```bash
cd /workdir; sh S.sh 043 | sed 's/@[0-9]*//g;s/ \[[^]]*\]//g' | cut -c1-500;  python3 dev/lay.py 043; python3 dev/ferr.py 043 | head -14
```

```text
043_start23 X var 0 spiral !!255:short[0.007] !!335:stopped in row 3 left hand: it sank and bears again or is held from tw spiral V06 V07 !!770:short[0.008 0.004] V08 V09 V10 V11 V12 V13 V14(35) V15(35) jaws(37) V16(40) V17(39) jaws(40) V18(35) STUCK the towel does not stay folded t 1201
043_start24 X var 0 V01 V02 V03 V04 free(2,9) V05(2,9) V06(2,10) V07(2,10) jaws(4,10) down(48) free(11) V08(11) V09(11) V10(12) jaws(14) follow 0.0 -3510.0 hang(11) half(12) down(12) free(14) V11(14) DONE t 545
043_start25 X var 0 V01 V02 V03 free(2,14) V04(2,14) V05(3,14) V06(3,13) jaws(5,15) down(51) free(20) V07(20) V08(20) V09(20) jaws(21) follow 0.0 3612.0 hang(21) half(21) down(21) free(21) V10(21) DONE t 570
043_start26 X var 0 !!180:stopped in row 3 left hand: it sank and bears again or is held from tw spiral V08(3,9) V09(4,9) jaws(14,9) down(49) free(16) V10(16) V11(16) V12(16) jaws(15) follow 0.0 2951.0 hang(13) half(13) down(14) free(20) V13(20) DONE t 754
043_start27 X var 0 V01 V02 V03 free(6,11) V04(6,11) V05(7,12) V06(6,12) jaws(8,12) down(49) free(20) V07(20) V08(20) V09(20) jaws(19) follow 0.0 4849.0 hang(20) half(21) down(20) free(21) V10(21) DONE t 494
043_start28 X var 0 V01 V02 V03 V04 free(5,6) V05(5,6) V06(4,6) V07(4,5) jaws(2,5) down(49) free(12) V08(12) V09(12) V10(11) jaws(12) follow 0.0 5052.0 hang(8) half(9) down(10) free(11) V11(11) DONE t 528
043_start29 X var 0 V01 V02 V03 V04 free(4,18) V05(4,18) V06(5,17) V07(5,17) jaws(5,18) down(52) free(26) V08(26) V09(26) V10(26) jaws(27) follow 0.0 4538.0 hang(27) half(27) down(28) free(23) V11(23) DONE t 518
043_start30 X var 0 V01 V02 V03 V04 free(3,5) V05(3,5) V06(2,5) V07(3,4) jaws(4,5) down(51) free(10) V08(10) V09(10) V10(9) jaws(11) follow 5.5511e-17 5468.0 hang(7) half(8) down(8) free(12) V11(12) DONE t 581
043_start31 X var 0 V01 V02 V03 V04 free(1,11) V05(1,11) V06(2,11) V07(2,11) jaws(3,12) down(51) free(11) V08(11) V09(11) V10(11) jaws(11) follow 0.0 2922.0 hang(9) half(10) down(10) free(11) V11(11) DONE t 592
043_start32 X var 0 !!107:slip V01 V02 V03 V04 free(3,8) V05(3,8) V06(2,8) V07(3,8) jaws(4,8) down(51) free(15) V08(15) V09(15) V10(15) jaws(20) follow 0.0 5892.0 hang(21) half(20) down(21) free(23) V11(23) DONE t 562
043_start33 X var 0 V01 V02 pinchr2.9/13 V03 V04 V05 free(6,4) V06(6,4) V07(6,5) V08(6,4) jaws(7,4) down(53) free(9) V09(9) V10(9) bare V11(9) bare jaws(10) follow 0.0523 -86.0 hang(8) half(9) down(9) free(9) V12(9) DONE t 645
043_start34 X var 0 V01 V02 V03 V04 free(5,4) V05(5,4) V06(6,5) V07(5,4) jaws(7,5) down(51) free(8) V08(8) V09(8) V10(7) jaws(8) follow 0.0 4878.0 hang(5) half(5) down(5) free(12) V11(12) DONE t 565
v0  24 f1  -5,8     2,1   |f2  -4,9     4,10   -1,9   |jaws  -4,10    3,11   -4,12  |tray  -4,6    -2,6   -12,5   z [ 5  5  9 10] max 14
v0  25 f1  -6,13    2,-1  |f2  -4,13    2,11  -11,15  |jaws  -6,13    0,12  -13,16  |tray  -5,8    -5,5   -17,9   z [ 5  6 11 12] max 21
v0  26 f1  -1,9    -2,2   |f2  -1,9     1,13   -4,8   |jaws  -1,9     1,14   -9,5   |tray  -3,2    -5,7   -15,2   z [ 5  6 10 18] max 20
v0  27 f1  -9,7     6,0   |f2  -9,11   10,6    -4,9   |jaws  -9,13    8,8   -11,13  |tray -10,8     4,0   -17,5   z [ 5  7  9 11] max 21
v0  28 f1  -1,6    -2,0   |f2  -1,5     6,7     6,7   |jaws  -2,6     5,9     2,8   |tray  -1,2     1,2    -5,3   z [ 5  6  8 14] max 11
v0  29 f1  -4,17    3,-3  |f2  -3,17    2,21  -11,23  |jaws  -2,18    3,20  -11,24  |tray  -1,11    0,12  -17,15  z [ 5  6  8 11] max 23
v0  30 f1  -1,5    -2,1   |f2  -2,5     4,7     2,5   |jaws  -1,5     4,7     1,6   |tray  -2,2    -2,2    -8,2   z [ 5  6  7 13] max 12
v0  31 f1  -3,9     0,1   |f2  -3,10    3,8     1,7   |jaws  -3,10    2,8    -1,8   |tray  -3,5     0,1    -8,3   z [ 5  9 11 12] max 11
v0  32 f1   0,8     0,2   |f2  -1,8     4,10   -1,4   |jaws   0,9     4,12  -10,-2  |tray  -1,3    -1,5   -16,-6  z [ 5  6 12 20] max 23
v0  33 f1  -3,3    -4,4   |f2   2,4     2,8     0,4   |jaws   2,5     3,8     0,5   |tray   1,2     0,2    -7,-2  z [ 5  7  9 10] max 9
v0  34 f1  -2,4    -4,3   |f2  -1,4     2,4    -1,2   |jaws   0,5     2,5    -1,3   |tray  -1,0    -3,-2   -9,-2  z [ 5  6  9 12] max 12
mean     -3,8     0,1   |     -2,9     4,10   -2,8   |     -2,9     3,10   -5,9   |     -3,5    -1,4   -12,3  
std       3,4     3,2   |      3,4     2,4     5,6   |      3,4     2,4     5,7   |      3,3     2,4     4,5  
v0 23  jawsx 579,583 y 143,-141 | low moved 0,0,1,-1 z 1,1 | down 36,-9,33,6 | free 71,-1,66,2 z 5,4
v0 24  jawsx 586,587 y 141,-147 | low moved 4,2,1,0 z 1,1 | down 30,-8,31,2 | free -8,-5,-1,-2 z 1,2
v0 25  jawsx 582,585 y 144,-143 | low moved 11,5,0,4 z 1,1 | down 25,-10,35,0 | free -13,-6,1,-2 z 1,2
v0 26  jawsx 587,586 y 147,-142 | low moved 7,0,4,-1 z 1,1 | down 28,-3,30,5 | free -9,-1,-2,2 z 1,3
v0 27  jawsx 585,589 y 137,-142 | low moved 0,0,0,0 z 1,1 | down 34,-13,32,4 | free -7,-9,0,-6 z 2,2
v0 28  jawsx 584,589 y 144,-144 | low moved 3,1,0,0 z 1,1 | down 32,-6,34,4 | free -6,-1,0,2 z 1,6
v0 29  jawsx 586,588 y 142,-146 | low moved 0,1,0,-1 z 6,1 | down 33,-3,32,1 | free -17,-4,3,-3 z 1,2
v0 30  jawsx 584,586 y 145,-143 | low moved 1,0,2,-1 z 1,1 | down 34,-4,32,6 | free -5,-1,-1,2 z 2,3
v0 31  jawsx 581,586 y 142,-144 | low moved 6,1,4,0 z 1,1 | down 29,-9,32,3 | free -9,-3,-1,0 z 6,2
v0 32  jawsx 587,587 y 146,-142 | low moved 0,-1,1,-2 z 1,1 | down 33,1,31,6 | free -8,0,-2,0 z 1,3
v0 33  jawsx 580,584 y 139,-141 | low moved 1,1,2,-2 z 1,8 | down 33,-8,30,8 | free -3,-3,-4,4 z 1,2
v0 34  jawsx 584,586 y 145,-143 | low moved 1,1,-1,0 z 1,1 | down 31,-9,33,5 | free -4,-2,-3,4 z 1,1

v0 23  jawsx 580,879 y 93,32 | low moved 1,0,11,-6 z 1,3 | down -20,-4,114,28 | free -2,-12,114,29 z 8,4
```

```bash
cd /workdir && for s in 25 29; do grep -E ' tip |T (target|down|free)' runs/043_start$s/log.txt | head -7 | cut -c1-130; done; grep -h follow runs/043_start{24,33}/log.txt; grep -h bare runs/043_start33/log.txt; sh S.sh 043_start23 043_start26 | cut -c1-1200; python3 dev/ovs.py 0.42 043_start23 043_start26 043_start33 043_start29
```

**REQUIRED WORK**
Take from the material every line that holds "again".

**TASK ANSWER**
043_start23 X var 0 spiral !!255:short[0.007] !!335:stopped in row 3 left hand: it sank and bears again or is held from tw spiral V06 V07 !!770:short[0.008 0.004] V08 V09 V10 V11 V12 V13 V14(35) V15(35) jaws(37) V16(40) V17(39) jaws(40) V18(35) STUCK the towel does not stay folded t 1201
043_start26 X var 0 !!180:stopped in row 3 left hand: it sank and bears again or is held from tw spiral V08(3,9) V09(4,9) jaws(14,9) down(49) free(16) V10(16) V11(16) V12(16) jaws(15) follow 0.0 2951.0 hang(13) half(13) down(14) free(20) V13(20) DONE t 754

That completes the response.